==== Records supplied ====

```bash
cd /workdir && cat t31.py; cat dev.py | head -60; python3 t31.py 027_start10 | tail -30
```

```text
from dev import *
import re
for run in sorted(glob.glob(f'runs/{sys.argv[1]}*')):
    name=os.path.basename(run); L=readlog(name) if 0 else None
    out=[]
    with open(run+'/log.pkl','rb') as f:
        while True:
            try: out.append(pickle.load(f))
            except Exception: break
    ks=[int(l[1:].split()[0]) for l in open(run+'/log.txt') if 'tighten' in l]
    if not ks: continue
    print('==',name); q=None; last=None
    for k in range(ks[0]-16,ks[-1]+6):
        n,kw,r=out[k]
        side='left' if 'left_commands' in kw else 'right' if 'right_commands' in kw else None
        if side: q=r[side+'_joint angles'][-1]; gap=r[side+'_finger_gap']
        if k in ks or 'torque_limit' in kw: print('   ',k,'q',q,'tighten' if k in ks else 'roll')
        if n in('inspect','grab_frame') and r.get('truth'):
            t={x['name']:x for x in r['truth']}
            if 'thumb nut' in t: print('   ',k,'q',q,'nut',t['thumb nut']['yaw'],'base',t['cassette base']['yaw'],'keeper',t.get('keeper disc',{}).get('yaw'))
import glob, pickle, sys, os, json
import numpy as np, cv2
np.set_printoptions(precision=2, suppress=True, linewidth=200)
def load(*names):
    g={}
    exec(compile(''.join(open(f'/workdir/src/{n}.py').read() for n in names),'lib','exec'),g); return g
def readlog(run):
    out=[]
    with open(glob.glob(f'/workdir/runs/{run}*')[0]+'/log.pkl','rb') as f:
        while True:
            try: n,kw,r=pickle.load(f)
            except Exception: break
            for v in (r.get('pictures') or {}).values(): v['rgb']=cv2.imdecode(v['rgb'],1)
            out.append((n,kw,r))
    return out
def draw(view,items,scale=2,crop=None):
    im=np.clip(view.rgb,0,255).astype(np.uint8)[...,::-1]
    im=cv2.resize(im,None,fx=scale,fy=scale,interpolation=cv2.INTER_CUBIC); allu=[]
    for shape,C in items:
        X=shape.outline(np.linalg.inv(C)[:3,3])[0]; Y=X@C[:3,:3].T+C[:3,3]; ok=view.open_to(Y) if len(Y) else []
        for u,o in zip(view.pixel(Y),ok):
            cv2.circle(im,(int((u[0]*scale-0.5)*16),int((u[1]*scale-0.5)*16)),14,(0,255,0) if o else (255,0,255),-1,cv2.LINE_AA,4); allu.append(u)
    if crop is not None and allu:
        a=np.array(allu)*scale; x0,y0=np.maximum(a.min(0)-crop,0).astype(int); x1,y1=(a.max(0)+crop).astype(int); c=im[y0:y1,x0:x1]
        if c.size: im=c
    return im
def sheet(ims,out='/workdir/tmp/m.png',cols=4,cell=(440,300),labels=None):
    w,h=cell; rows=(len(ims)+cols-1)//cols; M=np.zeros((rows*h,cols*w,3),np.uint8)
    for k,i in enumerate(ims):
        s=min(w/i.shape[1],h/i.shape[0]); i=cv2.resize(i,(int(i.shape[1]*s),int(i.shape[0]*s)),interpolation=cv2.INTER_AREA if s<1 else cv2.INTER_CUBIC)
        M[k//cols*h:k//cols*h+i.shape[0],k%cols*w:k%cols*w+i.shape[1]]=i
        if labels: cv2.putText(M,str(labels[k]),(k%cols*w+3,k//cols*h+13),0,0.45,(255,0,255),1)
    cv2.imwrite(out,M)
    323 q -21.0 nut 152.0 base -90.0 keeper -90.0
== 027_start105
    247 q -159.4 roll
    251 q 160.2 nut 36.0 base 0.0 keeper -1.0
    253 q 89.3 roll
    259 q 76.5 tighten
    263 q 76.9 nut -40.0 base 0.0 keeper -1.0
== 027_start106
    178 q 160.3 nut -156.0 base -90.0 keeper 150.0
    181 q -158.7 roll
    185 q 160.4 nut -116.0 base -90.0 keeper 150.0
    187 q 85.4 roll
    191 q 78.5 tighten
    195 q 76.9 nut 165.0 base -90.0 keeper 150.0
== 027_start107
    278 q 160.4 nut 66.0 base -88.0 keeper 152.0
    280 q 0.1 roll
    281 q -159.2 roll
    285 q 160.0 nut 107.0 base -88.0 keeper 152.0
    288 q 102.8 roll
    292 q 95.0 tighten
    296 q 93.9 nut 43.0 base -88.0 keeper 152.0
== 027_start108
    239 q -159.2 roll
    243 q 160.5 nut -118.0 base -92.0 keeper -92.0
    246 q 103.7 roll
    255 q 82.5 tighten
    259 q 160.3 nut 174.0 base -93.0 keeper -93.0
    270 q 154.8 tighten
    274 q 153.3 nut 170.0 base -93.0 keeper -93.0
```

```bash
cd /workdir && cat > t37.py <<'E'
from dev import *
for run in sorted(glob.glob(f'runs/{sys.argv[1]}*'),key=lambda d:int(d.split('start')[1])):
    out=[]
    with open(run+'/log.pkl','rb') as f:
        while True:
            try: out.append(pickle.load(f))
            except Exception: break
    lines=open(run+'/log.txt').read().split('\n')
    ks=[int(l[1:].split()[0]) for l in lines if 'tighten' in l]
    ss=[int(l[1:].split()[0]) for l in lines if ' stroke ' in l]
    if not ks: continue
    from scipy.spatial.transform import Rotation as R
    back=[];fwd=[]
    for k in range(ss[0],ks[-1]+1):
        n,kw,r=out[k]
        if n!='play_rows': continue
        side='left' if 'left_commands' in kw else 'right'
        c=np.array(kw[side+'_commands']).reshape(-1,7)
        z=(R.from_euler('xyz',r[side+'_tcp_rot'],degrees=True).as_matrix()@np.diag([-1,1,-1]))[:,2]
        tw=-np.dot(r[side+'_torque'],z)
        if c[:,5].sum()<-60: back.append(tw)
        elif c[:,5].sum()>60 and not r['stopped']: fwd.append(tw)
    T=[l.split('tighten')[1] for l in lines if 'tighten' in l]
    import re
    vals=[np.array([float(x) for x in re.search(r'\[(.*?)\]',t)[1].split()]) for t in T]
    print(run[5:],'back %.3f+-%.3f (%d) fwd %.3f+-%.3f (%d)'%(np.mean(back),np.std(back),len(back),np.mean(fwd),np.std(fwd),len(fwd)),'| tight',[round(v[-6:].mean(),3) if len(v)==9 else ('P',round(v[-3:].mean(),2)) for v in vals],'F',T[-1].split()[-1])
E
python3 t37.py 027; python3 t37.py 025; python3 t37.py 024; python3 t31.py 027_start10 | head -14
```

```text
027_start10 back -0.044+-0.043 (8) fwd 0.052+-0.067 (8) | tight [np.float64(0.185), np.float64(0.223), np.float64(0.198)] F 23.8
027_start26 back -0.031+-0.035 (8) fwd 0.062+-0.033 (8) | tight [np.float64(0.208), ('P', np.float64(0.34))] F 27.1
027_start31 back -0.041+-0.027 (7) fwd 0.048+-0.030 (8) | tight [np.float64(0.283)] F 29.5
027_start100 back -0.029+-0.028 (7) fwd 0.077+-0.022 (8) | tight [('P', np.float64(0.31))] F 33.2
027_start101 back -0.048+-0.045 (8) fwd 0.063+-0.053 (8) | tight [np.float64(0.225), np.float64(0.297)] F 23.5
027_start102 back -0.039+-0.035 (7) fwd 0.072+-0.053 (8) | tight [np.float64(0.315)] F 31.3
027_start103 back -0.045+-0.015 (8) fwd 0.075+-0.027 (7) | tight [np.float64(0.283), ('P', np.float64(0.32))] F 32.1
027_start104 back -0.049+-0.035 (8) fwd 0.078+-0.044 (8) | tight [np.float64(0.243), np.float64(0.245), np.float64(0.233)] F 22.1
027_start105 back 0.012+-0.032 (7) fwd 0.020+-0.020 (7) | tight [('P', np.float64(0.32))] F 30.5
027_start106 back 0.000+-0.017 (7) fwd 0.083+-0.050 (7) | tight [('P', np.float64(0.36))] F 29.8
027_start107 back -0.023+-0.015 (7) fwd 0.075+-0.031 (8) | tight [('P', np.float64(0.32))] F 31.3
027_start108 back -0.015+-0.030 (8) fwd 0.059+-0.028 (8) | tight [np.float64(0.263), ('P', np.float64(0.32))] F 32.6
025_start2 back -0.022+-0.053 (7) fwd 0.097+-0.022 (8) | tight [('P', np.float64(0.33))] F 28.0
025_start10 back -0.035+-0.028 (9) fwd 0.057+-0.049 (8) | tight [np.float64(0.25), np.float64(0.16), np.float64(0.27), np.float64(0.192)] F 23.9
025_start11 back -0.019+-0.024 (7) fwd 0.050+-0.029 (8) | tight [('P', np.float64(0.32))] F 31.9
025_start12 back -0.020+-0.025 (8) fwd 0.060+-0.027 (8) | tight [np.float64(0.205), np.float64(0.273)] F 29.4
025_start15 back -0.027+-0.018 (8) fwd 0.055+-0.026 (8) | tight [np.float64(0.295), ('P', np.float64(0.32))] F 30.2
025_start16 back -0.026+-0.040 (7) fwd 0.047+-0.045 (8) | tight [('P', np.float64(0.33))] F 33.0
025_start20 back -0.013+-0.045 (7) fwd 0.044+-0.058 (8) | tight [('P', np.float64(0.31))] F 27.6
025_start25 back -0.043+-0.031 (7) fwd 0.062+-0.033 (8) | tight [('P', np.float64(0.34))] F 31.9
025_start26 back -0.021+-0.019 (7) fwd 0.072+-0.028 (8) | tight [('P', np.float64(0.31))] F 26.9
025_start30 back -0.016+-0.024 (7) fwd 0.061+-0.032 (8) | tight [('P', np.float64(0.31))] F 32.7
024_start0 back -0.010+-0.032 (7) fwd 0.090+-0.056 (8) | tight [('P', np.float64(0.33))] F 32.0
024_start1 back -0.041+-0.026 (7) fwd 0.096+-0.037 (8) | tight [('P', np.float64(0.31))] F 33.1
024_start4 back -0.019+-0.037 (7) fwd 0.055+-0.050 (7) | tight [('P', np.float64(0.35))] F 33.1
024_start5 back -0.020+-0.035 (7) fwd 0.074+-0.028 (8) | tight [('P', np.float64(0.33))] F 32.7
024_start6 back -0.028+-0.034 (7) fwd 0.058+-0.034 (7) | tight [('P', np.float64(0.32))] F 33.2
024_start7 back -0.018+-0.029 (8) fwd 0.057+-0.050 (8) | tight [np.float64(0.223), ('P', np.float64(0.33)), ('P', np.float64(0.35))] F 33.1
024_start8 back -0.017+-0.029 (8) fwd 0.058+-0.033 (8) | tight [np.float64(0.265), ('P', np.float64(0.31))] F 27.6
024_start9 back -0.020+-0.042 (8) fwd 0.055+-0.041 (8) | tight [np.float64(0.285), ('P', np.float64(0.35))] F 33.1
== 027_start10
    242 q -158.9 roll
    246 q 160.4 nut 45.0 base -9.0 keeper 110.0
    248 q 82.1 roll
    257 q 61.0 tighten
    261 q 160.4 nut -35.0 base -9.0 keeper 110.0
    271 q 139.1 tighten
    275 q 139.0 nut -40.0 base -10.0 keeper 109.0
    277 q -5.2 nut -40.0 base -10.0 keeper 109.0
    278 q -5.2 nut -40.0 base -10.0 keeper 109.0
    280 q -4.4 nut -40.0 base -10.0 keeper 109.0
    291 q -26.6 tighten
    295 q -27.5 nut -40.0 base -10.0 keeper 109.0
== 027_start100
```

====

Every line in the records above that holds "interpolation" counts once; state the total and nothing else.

2